Timeouts can be set in the long running tasks itself.
This entire setup will keep your CPU busy to the maximum with useful work rather than keeping it needlessly busy with a "job" of 50K tasks' creation.
Since the operations (like this network operation) which happen beyond the main memory are very very slow for the CPU, feel free to set n not just equal to number of cores in your machine but even thrice that value.

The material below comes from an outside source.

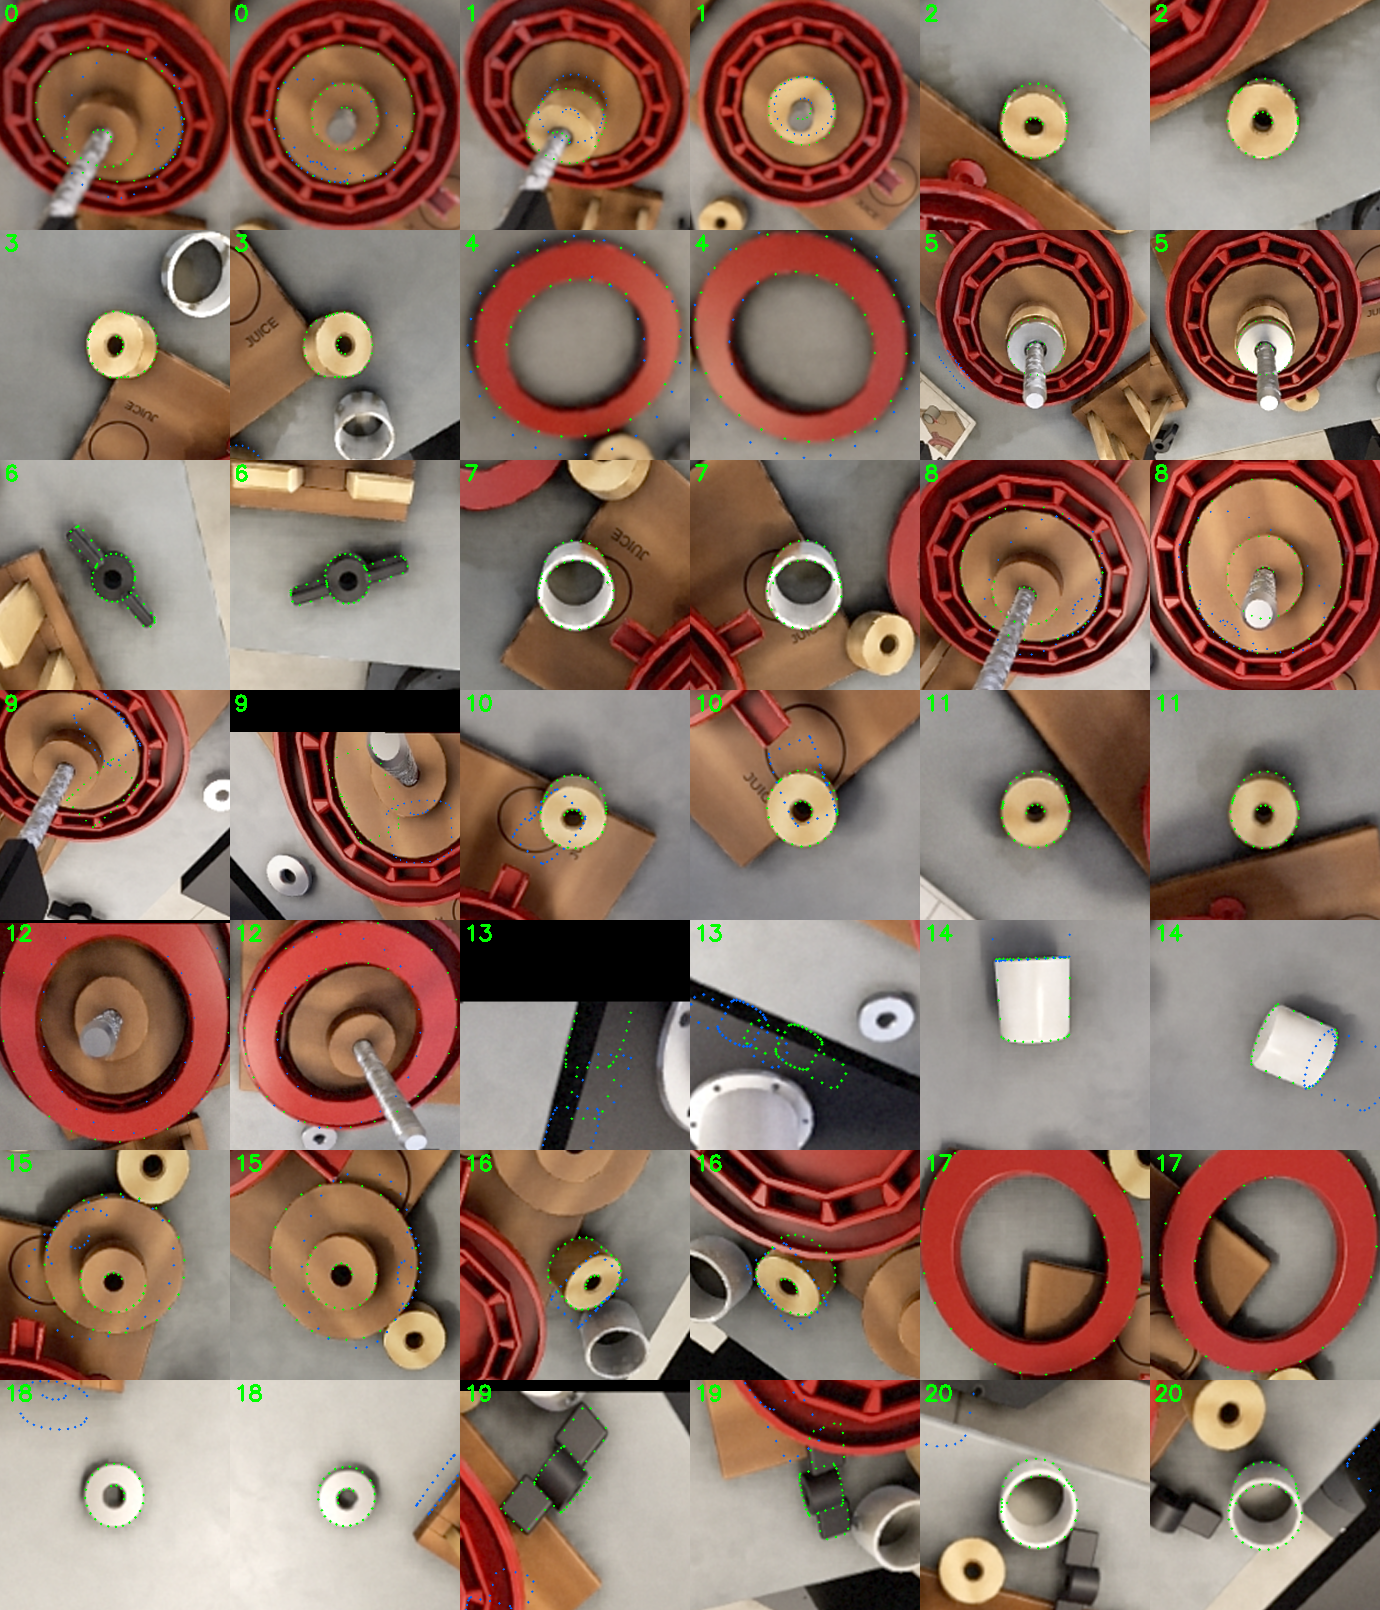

In my code demonstration I have set it equal to the number of cores only.
With the code at the provided link, this is one way...
using System;
using System.Collections.Concurrent;
using System.Diagnostics;
using System.Linq.Expressions;
using System.Net.NetworkInformation;
using System.Threading.Tasks;
namespace TestConsoleApplication
{
public static class Test
{
public static void Main()
{
TaskRunningTest();
}
private static void TaskRunningTest()
{
var s = new Stopwatch();
const int totalInformationChunks = 50000;
var baseProcessorTaskArray = new Task[Environment.ProcessorCount];
var taskFactory = new TaskFactory(TaskCreationOptions.LongRunning, TaskContinuationOptions.None);
var tcs = new TaskCompletionSource<int>();
var itemsToProcess = new BlockingCollection<Tuple<Information, Address>>(totalInformationChunks);
s.Start();
//Start a new task to populate the "itemsToProcess"
taskFactory.StartNew(() =>
{
// Add Tuples of Information and Address to which this information is to be sent to.
Console.WriteLine("Done intializing all the jobs...");
// Finally signal that you are done by saying..
itemsToProcess.CompleteAdding();
});
//Initializing the base tasks
for (var index = 0; index < baseProcessorTaskArray.Length; index++)
{
var thisIndex = index;
baseProcessorTaskArray[index] = taskFactory.StartNew(() =>
{
while (!itemsToProcess.IsAddingCompleted && itemsToProcess.Count != 0)
{
Tuple<Information, Address> item;
itemsToProcess.TryTake(out item);
//Process the item
tcs.TrySetResult(thisIndex);
}
});
}
// Need to provide new timeout logic now
// Depending upon what you are trying to achieve with timeout, you can devise out the way
// Wait for the base tasks to completely empty OR
// timeout and then stop the stopwatch.
Task.WaitAll(baseProcessorTaskArray);
s.Stop();
Console.WriteLine(s.ElapsedMilliseconds);
}
private class Address
{
//This class should have the socket information
}
private class Information
{
//This class will have the Information to send
}
}
}
Profiling shows that most time (90%?) is spent in timer setup, expiration and disposal. This seems plausible to me.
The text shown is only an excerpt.